SummaryBased on the structured analysis of the design requirements and a careful avoidance of AOI pitfalls, an efficient and effective AOI solution was derived by using large format digital color imaging. The simplicity of the new approach permits a better, faster path toward more advanced generations of a powerful AOI technology that can parallel human vision closely. An ever-increasing CCD array size, combined with active thermal control and faster data transfer techniques, only serve to ensure that there always will be room for AOI improvements for populated PCB inspection.
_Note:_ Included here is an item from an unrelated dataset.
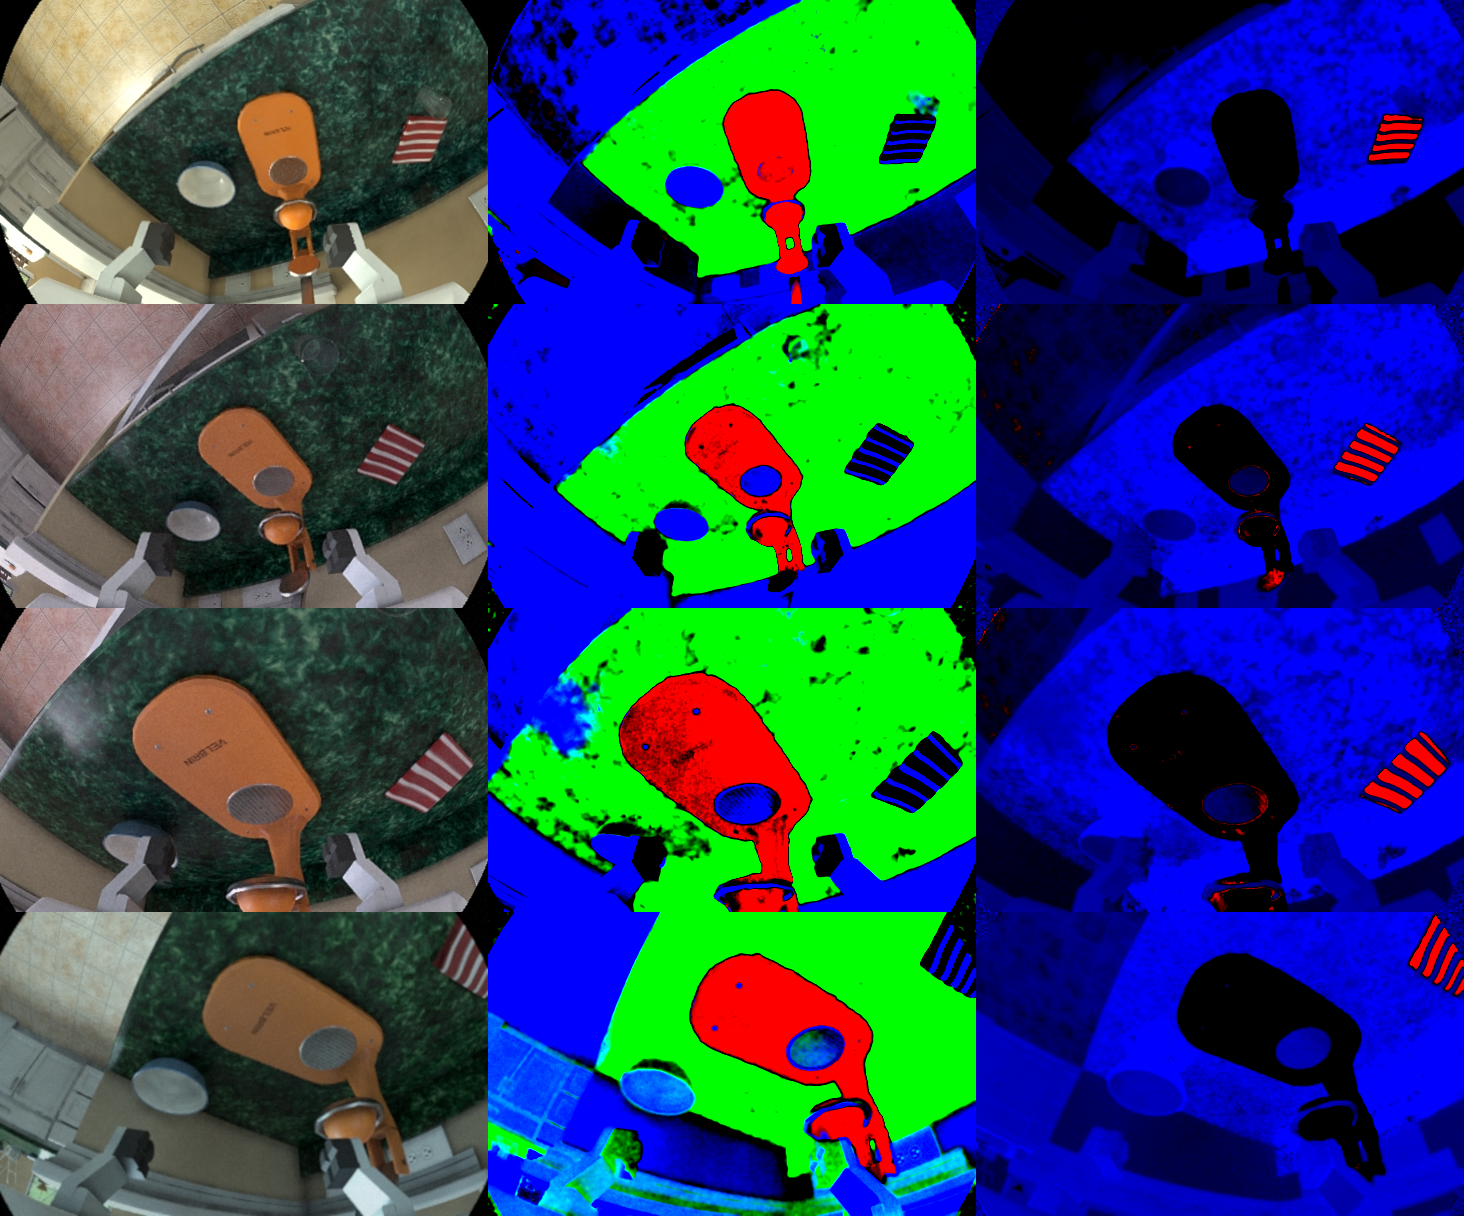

- Vectron Inc., San Diego, Calif.
** K2-AOI
JOSEPH L. VILELLA, president and CEO, and ROBERT M. KANE, VP of R&D, may be contacted at Vectron Inc., 10109 Carroll Canyon Rd., San Diego, CA 92131; (858) 621-2400; E-mail: joev@vectroninc.com and bkane@vectroninc.com
A Note on "Golden Board" Image ProcessingImage processing that leads to libraries of literal images is the residual of the "golden board" technique wherein at least one reference image is stored. Additionally, when a new target image is collected, the reference image is subtracted from the target image on a pixel-by-pixel basis. As shown in the figure, if the two images are identical, the residual is zero and the two images correlate 100 percent. When a correlation of less than 100 percent results, i.e., a difference, a particular level of that difference may be declared as inspection failure.
As seen in this analysis, even when the part is completely gone, a correlation of ~90 percent results, indicating that any score below 90 percent should be rejected. The third column presents acceptable variations in the substrate that result in nearly the same scores, indicating a lack of discrimination between differences. In the last column, unacceptable marking variations, including reversed installation, are encountered though none are low enough to be detected. Additionally, an image identical to the reference with six counts of random noise (approximating normal operating conditions) is included to demonstrate that unavoidable measurement noise confuses the correlation result for identical images. Under conditions where thermal noise is unpredictable (such as a hot factory), residual results could become meaningless. Finally, the residual analysis provides no insight into the parametric data required for process control.
The reference image is displayed at the left. A set of variations on the reference is presented along with the correlation factor attained through pixel-by-pixel subtraction between the images.